District attorney calls for changes to vehicular homicide law

Merle Zuel’s 23-year-old stepson was killed when a pickup truck hit his motorcycle on Sixth Street in 2004. The driver never even received a traffic ticket.

“I can understand a person having an accident, which it was,” Zuel said. “It wasn’t intentional, but to pull out, hit someone and end a person’s life and not even get so much as a citation, that didn’t sit well with me.”

Dennis Bixby’s only child, 19-year-old Amanda Bixby, was killed by a driver who ran a stop sign in Leavenworth County on Valentine’s Day 2007.

The driver was fined $170.

What the law says

This is what the state’s vehicular homicide statute — 21-3405 — says:

• Vehicular homicide is the unintentional killing of a human being committed by the operation of an automobile, airplane, motor boat or other motor vehicle in a manner which creates an unreasonable risk of injury to the person or property of another and which constitutes a material deviation from the standard of care which a reasonable person would observe under the same circumstances.

• Vehicular homicide is a class A person misdemeanor with a maximum sentence of one year in jail and a $2,500 fine.

“To see a young woman who has her whole life ahead of her, and the state of Kansas decides that her life was worth $170,” Dennis Bixby said. “That wasn’t enough. It was a real slap in the face.”

It’s stories like these and a case that was dismissed this week that have prompted Douglas County District Attorney Charles Branson to call for a thorough review of the state’s vehicular homicide statute.

“Fix it or get rid of it,” Branson said, “because it just simply is so unwieldy, so gray, that it makes it very difficult to use.”

Prosecutors’ concerns came to the forefront this week, when Douglas County District Judge Sally Pokorny threw out a case against Michael Peng, 23.

Peng was charged with vehicular homicide in the April 2009 death of 80-year-old Wally May.

The investigation showed Peng, who had not properly cleared frost from his windshield, struck and killed May as the former KU professor was on a morning walk in the 200 block of North Michigan street.

But Pokorny ruled there was not enough evidence for a jury to consider the case and dismissed it.

“It kind of came as a little bit of a shock,” Branson said, although his office in the past has had problems with both the wording of the statute and the Kansas Supreme Court’s interpretation of the law.

“What’s really upsetting to me with the state of the statute is the lack of direction that’s in it,” Branson said. “We really need a statute that’s better written to guide the prosecutors and judges. Or, quite frankly, it’s in such a state that it’s so hard to use, we should even consider getting rid of it.”

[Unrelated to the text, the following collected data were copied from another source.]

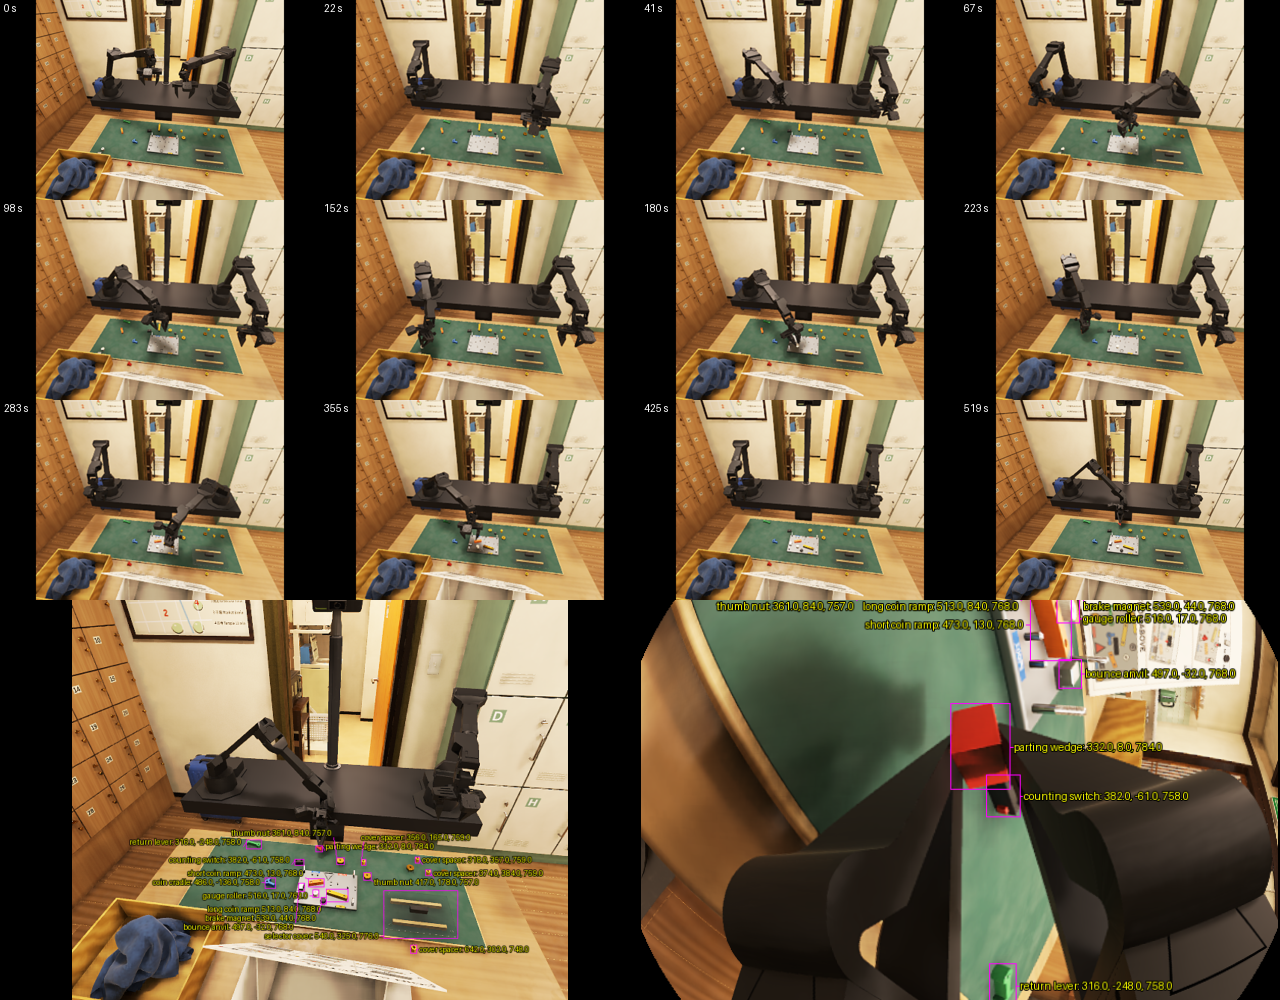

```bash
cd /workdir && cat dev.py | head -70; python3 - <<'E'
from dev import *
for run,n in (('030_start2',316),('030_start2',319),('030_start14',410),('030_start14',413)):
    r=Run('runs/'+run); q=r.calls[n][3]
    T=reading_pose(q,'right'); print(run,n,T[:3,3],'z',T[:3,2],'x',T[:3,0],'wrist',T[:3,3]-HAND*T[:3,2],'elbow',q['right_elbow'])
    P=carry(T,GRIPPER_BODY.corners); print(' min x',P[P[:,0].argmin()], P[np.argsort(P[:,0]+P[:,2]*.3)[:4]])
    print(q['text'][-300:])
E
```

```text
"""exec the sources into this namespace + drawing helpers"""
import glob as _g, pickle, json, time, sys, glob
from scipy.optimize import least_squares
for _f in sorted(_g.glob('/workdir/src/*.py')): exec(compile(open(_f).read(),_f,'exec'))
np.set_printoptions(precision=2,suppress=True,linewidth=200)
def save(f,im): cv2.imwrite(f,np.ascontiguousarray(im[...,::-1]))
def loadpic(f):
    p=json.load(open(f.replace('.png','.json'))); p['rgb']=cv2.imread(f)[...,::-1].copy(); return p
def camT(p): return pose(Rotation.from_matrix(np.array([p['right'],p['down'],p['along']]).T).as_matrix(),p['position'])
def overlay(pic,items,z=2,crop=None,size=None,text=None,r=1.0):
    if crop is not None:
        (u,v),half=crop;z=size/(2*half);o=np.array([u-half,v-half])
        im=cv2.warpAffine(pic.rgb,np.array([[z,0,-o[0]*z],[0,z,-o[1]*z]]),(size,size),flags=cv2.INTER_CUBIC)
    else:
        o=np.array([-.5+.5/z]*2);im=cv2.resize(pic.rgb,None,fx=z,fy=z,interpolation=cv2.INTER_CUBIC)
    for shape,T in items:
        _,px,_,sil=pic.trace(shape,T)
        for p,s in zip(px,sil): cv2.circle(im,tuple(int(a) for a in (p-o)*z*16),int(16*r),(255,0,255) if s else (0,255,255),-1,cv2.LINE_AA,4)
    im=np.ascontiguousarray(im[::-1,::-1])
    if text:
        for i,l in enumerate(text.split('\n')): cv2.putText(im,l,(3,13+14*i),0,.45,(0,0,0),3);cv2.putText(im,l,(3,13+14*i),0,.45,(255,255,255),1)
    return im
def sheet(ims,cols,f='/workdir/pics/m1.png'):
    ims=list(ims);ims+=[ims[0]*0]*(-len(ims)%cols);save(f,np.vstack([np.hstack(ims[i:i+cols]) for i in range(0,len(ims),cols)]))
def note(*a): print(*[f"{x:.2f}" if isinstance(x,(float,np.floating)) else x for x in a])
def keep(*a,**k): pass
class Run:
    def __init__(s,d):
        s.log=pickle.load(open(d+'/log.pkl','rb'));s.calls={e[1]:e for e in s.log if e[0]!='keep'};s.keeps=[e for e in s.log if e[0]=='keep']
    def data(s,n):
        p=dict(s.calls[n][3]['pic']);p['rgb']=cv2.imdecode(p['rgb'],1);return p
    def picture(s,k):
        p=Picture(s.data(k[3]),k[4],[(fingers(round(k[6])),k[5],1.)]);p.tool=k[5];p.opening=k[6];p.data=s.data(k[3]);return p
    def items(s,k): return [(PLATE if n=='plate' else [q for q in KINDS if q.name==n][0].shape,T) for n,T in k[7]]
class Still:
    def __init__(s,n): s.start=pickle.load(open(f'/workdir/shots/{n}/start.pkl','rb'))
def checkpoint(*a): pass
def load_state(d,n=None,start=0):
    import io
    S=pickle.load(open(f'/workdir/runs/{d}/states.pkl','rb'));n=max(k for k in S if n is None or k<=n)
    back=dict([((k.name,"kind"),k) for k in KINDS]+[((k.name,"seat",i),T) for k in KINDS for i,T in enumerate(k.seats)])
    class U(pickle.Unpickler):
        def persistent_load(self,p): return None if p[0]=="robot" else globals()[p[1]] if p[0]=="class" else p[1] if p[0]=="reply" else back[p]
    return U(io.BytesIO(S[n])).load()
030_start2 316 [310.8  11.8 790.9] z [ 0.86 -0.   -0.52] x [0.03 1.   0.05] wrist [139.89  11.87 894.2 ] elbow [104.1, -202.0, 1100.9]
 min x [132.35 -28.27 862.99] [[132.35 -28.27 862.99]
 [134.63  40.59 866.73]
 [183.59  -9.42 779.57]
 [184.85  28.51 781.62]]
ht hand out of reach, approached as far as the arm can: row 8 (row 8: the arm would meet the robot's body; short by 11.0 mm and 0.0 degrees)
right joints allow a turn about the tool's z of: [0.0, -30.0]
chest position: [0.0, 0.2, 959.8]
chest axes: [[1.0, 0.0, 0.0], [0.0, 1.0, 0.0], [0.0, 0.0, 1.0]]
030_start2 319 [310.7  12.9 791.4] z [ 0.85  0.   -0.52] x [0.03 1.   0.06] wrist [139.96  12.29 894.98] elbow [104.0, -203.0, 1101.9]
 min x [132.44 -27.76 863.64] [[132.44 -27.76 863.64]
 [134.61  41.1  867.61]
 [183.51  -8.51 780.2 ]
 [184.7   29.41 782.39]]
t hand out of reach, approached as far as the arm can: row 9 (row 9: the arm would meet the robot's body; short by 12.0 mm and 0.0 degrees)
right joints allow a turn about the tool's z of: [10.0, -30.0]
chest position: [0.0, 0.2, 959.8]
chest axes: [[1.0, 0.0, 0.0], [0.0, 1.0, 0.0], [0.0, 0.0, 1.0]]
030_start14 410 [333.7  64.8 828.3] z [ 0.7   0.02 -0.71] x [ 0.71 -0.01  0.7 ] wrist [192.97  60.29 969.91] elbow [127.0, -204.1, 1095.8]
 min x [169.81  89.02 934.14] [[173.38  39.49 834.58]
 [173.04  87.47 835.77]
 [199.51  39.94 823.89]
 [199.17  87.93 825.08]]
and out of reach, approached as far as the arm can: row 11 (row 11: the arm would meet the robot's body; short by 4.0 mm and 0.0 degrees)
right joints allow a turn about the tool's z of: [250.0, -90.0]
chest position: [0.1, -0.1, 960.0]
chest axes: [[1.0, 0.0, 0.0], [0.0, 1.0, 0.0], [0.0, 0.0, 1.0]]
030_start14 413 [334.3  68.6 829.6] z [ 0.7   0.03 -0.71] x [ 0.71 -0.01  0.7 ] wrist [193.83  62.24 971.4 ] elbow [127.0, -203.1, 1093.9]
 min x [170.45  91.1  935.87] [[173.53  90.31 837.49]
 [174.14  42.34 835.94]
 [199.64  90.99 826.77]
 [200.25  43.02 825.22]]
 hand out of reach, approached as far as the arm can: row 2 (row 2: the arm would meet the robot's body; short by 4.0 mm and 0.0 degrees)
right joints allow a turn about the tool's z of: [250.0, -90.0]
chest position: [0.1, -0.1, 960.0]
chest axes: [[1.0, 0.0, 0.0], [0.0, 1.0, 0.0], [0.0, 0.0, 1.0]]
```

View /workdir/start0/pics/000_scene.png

The term “material deviation” is the crux of the problem, according to Branson. The vehicular homicide statute, which has been on the books since 1969, basically states a driver must be operating a vehicle in a manner which “constitutes a material deviation from the standard of care” that another reasonable person would use.

The Kansas Supreme Court, in reviewing vehicular homicide cases, has ruled that it has to be more than a mere traffic accident that causes a death. Simply running a stop sign or speeding does not constitute vehicular homicide.

“It makes some extremely difficult cases for us to prove, because no one knows what a material deviation is,” Branson said. “It’s one of those, I-know-it-when-I-see-it type of things, but everybody differs on what it should be.”

Branson said he plans on talking to legislators in hopes of getting them to review the confusing statute.

That’s a task Dennis Bixby tackled after his daughter’s death in 2007.

“I counted, it took me 62 trips to Topeka,” Bixby said. “Being there at every single hearing, that’s what it is going to take to get a bill passed.”

The Bixbys were eventually successful in 2008 with getting Amanda’s Law passed, which requires mandatory drug testing for drivers involved in serious or fatality traffic accidents.

But the law did nothing to clarify the vehicular homicide statute.

“The law is very weak,” Bixby said. “Really what they need to do is look at other states, see what their vehicular homicide laws are and try to adopt one with the strongest language.”

When Merle Zuel looks back on all his stepson, Matt Thompson, missed out on, he agrees.

“He had his whole life ahead of him,” Zuel said. “(The driver) should have at least lost her driving privileges. Hello, you just killed someone, pay attention.”